Now that Amazon can legally direct kindle users to buy Kindle books on the web, it makes getting books much easier (though not as easy as using iOS In-App purchasing).
But even this is changing, though only on a case-by-case agreement: I recently was able to buy an Audible audiobook with In-App purchasing, so Apple and Amazon have negotiated some kind of a deal where Apple takes a smaller cut. I haven’t seen that in the Kindle App yet, but maybe that’s coming.
I’m sure the developers (or their employers) care, because they set the prices and Apple takes a cut from there.
Most users, on the other hand, couldn’t care less. They pay a price for a product and don’t care who gets what percentage of that price.
When I buy a pack of toilet paper at a retail store, I don’t care how much of that cost goes to the store, vs. the manufacturer’s profit margin vs. the salaries of the employees working in the factory. I simply look for the best price.
Not surprised to be aligned in thought here! I didn’t like the “27% solution” they had come up with, but I was surprised about how bad I felt after reading what they did in private (according to the judge’s order). Big sea change for us all.

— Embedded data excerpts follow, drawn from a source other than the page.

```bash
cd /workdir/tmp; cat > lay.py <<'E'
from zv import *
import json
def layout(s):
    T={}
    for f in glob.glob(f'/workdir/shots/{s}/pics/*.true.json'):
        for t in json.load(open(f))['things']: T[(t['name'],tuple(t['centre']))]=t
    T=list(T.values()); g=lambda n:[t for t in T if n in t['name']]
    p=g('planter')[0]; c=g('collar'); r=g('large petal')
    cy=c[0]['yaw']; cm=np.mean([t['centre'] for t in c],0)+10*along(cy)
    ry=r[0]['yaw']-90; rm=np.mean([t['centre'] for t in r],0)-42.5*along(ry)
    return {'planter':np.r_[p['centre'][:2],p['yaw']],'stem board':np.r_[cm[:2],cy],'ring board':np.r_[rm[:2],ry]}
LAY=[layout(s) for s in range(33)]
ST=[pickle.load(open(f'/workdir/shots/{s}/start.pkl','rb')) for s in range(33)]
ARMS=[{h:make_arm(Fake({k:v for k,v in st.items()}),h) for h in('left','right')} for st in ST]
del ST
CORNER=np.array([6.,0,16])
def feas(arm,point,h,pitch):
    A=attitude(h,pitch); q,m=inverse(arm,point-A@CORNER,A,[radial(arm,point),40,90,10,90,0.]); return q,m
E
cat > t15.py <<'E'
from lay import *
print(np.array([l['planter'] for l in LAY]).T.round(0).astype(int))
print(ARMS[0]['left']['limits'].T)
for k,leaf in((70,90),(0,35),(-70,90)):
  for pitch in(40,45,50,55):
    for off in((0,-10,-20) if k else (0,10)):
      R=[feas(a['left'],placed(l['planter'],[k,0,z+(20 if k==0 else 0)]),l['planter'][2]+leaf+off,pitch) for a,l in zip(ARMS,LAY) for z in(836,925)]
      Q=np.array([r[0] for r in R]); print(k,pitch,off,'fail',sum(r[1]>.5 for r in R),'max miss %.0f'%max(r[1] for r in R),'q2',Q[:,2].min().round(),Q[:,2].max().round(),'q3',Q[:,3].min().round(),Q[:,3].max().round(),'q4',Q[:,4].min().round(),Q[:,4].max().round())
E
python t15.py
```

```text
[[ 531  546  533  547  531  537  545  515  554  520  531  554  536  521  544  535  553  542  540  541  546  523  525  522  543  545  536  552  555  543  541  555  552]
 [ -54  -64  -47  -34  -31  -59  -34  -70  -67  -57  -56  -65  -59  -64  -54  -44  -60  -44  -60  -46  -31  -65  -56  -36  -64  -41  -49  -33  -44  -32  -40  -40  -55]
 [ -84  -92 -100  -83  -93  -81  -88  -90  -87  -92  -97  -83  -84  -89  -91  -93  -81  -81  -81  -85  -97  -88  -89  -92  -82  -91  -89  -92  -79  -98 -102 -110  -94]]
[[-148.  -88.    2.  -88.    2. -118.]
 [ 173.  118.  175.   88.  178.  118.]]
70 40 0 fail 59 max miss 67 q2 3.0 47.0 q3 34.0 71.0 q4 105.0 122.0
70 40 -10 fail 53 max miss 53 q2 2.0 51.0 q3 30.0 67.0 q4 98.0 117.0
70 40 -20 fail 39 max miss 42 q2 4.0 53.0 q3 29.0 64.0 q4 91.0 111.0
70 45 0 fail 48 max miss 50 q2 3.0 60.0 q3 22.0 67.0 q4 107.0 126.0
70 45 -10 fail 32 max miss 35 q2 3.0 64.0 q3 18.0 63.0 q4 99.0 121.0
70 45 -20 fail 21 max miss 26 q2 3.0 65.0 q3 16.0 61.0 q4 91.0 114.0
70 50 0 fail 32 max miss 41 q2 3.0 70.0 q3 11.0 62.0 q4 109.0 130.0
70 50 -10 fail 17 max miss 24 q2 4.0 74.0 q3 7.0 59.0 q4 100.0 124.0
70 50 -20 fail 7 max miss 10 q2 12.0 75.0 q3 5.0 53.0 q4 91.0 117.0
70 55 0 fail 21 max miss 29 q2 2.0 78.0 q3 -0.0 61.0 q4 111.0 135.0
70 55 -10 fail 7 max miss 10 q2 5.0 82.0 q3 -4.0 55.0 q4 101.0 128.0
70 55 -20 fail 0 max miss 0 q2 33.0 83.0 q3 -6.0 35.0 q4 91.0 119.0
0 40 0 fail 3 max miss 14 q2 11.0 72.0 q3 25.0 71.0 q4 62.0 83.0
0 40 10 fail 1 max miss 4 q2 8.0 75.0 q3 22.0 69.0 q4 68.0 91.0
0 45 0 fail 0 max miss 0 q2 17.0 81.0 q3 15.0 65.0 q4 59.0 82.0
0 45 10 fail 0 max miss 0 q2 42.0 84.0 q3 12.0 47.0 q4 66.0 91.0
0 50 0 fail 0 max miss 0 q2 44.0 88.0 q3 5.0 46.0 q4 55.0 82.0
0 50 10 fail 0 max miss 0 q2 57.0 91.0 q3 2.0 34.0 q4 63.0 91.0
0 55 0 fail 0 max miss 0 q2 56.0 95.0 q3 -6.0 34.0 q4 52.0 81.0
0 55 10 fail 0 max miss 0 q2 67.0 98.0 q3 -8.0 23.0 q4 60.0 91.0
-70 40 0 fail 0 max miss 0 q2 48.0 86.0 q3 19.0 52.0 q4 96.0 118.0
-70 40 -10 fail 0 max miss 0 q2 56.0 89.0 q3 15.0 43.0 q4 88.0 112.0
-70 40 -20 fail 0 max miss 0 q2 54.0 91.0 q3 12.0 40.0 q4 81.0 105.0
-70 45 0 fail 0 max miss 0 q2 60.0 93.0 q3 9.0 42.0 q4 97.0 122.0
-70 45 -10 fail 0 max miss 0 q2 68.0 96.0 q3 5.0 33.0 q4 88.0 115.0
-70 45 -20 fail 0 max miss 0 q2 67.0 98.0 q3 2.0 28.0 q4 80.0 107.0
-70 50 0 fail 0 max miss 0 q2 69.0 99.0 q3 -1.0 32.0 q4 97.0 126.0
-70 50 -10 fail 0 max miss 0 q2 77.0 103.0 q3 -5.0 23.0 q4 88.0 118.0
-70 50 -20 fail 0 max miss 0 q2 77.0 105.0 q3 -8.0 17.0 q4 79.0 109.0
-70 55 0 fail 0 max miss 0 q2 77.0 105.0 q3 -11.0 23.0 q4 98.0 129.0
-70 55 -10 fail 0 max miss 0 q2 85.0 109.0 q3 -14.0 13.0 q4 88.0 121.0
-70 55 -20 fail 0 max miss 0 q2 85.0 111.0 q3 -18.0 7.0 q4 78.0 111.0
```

Sure, and I agree that that affects me as a consumer. But viewing it without the prism of “Apple’s failing to make the world better!” turns it into a minor annoyance rather than an earth-shaking revelation about the immorality of the six-colored pomme.
I have a 2018 Honda Accord. Honda decided – probably for financial reasons – not to have an HVAC vent in the back seat area, which means when someone is back there, you have to crank the heat / cold up to massive levels for their comfort. This causes the front seat occupants some problems. They are being blasted either by hot or cold air on its way to the back. It’s quite annoying and I wish Honda hadn’t done it that way. I do not, however, think it worth an anguished and lengthy conversation over many web sites about how Honda is Turning Evil.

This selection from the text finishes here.